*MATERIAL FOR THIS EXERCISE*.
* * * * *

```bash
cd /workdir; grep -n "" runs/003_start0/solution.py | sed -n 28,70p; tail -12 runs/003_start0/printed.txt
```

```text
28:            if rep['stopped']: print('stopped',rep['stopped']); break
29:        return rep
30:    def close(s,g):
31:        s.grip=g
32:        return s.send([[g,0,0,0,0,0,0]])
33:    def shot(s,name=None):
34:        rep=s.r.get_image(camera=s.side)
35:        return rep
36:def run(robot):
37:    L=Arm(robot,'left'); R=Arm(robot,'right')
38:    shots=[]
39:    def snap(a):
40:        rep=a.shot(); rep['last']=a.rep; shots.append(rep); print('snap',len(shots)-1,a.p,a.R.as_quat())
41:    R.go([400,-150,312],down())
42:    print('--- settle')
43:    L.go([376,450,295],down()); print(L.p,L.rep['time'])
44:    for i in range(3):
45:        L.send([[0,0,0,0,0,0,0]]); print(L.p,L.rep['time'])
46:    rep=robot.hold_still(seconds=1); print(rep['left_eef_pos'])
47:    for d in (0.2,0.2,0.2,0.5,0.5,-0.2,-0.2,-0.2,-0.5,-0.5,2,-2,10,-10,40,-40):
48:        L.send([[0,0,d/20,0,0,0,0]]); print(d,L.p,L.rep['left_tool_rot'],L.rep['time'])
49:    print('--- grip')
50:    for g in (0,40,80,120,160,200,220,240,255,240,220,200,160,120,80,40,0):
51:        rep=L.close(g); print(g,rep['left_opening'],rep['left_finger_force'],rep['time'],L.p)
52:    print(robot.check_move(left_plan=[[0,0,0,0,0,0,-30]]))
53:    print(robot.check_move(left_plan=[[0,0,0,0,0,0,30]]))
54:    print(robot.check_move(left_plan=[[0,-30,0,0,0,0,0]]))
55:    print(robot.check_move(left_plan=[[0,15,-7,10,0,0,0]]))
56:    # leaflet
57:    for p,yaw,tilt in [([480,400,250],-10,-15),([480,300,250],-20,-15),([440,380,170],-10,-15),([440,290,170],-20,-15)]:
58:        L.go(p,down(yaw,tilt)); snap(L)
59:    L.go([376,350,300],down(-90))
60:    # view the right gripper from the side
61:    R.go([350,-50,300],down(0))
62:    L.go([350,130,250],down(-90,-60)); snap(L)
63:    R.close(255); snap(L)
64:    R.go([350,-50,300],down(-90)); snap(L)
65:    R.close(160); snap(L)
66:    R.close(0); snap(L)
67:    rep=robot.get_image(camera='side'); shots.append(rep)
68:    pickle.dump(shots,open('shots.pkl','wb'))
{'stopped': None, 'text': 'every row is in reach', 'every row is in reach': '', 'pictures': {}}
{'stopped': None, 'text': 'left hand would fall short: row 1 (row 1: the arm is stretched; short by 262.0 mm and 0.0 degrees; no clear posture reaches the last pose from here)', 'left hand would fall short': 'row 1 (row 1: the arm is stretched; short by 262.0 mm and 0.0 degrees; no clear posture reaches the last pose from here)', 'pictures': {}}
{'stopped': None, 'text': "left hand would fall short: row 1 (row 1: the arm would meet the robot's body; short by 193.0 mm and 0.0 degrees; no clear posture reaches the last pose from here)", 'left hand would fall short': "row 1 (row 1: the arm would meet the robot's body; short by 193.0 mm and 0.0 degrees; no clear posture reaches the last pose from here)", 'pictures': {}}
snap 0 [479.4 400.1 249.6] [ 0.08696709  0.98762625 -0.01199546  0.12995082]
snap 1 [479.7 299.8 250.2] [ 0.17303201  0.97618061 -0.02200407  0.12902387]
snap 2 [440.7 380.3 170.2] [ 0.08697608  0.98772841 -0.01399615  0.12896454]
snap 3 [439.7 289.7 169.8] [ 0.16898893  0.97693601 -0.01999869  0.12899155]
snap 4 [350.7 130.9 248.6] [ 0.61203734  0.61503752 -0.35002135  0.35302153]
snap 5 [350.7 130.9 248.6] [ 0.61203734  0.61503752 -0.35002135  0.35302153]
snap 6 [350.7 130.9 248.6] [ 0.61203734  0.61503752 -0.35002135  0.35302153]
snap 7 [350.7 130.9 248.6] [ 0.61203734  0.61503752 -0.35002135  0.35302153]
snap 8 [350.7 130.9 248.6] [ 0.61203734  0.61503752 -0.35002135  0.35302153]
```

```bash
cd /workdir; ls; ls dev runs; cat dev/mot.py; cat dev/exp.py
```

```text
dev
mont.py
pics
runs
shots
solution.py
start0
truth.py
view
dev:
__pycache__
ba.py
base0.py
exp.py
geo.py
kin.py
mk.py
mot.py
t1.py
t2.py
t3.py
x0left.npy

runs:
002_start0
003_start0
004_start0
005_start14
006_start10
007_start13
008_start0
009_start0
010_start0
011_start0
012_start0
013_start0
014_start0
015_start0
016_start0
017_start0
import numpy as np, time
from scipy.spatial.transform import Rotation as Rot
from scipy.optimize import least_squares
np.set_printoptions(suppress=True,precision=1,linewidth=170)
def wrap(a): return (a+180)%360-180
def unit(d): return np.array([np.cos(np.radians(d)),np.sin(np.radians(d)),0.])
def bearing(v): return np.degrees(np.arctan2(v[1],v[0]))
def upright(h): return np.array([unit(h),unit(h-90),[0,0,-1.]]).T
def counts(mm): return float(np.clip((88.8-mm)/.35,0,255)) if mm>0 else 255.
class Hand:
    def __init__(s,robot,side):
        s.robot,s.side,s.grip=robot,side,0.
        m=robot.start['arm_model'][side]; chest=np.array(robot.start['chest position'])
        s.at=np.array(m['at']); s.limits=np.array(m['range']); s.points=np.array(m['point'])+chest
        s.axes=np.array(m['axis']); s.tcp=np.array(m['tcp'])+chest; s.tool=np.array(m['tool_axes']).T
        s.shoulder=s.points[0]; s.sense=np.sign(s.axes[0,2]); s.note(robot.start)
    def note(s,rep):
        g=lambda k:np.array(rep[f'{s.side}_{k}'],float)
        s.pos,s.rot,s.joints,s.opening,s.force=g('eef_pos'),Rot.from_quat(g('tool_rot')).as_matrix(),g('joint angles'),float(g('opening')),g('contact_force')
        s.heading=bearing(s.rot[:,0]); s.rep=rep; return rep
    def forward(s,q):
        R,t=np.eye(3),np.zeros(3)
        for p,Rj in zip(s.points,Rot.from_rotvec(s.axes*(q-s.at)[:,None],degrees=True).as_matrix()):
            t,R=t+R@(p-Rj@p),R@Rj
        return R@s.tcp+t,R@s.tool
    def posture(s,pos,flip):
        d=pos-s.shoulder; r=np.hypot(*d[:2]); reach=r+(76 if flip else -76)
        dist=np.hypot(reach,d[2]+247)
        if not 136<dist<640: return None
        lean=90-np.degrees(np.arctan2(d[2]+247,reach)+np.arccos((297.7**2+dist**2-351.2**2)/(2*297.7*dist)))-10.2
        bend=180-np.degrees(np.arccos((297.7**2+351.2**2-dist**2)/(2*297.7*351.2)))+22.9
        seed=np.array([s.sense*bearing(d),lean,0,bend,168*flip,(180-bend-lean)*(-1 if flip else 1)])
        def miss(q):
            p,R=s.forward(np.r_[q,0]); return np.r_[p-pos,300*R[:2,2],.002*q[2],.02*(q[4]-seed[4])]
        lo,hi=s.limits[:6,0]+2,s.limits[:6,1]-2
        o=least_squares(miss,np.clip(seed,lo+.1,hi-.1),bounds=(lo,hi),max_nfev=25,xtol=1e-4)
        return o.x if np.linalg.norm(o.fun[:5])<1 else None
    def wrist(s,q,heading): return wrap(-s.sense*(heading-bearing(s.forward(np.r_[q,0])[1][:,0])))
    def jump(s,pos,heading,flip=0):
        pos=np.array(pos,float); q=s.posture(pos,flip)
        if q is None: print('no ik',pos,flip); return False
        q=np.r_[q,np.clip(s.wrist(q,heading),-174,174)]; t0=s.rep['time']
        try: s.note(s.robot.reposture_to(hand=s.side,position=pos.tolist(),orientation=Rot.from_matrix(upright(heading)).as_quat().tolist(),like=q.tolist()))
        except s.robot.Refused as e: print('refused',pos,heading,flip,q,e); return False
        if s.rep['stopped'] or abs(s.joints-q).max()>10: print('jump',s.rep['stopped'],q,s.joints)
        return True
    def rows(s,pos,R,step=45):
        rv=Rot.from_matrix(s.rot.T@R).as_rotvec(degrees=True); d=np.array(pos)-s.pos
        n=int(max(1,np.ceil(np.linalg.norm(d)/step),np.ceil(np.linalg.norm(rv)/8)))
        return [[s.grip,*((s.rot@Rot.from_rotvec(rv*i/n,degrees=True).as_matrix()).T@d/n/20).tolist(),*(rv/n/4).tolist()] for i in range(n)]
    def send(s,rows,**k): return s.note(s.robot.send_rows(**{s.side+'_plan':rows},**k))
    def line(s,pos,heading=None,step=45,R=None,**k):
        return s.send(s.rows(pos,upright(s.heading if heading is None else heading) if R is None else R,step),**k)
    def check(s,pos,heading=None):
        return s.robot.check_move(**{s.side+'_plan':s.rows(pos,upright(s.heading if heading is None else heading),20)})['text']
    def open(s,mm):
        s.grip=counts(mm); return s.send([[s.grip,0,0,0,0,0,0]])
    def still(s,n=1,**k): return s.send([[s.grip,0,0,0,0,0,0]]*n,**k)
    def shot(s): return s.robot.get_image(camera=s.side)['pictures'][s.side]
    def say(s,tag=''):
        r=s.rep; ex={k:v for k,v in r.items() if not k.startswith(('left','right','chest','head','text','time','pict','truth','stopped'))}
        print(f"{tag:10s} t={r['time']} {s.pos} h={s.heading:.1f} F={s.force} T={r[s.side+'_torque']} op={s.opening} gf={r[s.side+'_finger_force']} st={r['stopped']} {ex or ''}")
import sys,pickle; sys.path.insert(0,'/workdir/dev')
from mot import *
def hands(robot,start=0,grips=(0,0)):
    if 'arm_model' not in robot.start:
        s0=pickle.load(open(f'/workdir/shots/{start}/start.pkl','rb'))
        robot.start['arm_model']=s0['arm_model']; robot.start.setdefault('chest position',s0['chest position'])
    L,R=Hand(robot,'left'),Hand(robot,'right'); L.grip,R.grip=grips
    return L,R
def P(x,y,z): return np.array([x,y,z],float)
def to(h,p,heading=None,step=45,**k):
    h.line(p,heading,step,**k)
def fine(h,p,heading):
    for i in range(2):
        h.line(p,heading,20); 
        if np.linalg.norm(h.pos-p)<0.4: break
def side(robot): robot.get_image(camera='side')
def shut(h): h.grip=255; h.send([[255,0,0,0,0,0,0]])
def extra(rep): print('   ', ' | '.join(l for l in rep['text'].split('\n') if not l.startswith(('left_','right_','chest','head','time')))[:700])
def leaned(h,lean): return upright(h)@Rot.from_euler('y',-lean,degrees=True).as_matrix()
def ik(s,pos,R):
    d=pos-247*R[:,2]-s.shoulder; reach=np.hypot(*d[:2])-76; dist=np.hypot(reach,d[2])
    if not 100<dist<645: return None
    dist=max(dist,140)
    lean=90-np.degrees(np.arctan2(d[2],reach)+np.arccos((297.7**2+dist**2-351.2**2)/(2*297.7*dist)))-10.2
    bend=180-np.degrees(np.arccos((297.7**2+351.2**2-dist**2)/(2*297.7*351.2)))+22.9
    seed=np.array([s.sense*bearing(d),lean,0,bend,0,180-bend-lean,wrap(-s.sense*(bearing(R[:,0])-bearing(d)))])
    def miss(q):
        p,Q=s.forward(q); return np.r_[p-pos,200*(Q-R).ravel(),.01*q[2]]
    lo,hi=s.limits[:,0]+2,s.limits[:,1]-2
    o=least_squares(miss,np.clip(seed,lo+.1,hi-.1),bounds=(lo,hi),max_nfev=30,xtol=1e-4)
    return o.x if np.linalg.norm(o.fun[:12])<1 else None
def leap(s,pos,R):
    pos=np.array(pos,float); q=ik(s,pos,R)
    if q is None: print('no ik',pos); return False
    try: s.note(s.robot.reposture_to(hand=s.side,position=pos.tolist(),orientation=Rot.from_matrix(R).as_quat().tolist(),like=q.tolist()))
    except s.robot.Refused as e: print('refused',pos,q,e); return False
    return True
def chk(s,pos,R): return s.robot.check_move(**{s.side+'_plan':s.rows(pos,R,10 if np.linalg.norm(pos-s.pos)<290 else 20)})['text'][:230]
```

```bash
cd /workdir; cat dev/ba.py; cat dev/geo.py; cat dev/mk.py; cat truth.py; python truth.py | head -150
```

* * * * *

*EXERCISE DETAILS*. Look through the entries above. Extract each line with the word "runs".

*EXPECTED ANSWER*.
cd /workdir; grep -n "" runs/003_start0/solution.py | sed -n 28,70p; tail -12 runs/003_start0/printed.txt
cd /workdir; ls; ls dev runs; cat dev/mot.py; cat dev/exp.py
runs
runs:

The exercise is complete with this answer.